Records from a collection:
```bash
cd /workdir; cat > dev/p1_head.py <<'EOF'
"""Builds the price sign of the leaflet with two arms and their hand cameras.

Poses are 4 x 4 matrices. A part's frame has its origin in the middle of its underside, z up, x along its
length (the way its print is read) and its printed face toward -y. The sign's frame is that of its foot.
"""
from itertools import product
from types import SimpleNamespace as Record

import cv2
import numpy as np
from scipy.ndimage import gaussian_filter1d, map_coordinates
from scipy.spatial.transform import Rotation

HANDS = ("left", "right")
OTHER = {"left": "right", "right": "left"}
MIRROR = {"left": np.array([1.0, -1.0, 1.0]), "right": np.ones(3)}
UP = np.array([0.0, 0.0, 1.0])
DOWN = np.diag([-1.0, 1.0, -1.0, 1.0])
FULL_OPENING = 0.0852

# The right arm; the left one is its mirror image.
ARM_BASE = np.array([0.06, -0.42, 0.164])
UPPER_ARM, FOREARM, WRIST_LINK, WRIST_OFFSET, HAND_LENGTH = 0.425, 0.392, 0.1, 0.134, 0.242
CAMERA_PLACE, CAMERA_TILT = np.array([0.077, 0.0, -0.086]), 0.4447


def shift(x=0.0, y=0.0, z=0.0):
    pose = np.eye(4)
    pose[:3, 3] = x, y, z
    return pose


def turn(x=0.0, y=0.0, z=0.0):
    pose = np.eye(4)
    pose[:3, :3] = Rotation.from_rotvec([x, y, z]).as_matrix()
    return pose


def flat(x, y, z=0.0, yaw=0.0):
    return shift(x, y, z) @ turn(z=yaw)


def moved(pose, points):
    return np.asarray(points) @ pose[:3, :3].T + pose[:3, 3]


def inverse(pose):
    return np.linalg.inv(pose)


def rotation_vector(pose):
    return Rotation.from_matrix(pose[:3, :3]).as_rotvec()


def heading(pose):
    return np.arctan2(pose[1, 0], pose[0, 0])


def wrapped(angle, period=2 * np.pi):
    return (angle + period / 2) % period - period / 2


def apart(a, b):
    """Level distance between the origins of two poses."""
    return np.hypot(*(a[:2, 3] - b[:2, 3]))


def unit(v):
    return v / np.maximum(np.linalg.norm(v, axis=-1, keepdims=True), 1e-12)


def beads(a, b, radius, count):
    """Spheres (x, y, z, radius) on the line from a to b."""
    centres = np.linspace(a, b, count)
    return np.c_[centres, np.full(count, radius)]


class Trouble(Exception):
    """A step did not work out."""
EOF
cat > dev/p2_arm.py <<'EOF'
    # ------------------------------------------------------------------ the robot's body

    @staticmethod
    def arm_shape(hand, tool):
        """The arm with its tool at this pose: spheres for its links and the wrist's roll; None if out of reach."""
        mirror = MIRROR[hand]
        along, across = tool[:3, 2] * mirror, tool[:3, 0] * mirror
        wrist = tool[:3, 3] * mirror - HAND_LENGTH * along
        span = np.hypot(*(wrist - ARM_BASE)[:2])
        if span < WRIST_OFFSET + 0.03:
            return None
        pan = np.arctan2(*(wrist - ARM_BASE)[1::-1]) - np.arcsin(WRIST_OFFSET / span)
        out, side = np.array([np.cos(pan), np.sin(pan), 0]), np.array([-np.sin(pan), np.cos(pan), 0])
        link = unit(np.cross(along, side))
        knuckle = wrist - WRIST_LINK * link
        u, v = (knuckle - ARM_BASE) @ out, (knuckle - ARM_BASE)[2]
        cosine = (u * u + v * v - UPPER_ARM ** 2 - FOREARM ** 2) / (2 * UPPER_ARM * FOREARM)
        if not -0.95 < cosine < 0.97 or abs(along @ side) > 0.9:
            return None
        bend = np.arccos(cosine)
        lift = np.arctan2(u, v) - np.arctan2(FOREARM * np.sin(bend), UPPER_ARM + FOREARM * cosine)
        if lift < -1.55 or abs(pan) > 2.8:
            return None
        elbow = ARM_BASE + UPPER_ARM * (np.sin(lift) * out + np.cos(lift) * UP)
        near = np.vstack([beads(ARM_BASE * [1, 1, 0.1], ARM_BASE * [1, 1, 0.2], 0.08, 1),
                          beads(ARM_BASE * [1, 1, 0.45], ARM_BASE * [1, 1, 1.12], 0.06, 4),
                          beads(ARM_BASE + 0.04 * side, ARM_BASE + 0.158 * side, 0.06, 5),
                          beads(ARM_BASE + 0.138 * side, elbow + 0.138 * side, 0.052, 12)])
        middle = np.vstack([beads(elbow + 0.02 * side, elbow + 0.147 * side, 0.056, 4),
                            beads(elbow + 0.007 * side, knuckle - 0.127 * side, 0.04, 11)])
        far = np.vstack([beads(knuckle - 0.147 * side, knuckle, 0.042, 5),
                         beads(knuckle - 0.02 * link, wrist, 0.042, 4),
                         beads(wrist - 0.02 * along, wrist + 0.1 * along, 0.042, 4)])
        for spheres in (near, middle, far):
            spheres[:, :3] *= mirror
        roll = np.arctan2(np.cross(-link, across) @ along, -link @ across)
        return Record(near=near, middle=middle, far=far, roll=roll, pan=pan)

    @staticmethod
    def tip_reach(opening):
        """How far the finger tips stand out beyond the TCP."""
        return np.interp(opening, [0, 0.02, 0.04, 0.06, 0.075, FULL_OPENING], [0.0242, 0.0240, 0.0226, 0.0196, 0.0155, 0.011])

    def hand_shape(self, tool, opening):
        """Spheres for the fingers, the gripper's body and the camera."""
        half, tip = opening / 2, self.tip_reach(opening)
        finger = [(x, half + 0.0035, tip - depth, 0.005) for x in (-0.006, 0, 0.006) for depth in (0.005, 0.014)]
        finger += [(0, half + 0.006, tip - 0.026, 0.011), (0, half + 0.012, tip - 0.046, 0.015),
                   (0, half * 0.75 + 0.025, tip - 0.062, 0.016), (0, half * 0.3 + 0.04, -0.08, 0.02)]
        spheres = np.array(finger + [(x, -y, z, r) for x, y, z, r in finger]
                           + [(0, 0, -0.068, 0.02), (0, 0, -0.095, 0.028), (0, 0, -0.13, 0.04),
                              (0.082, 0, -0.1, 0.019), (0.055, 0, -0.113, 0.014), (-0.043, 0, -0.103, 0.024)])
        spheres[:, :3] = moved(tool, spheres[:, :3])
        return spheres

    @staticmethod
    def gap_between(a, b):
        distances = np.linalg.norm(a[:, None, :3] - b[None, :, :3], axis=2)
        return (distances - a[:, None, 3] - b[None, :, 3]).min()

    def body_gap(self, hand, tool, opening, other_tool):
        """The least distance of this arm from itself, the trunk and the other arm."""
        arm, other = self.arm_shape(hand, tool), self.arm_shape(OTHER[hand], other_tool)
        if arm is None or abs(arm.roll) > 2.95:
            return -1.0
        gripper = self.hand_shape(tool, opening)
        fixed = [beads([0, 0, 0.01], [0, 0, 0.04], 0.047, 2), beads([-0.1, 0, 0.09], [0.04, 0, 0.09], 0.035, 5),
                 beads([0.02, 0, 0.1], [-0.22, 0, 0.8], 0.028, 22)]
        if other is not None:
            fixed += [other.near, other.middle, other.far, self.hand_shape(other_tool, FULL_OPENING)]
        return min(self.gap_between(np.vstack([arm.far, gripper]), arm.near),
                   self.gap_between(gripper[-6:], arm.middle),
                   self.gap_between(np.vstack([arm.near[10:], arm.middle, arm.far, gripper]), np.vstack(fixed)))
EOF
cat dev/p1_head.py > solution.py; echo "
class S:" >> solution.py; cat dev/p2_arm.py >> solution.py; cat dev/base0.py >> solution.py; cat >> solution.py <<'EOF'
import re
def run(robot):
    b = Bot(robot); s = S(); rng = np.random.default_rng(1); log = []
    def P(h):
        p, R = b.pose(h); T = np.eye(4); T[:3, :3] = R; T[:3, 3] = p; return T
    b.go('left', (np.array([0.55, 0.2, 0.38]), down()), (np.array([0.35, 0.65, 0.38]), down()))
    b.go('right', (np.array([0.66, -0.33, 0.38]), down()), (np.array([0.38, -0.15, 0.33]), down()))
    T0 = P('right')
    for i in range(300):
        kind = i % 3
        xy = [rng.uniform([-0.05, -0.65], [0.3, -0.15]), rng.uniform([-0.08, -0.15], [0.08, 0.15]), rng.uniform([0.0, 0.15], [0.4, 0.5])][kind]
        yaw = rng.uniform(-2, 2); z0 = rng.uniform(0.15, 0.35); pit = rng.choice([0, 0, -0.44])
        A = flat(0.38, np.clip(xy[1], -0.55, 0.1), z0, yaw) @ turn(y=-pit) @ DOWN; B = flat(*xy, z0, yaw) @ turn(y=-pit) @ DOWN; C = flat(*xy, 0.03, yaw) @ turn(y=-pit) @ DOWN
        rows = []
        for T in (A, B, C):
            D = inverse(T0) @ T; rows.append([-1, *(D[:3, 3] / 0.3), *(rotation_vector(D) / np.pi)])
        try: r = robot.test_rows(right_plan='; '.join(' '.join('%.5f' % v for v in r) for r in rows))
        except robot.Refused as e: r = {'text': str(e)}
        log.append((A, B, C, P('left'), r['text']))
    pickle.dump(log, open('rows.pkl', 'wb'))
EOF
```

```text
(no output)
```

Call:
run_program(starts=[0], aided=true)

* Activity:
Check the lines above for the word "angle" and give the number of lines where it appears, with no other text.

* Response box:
2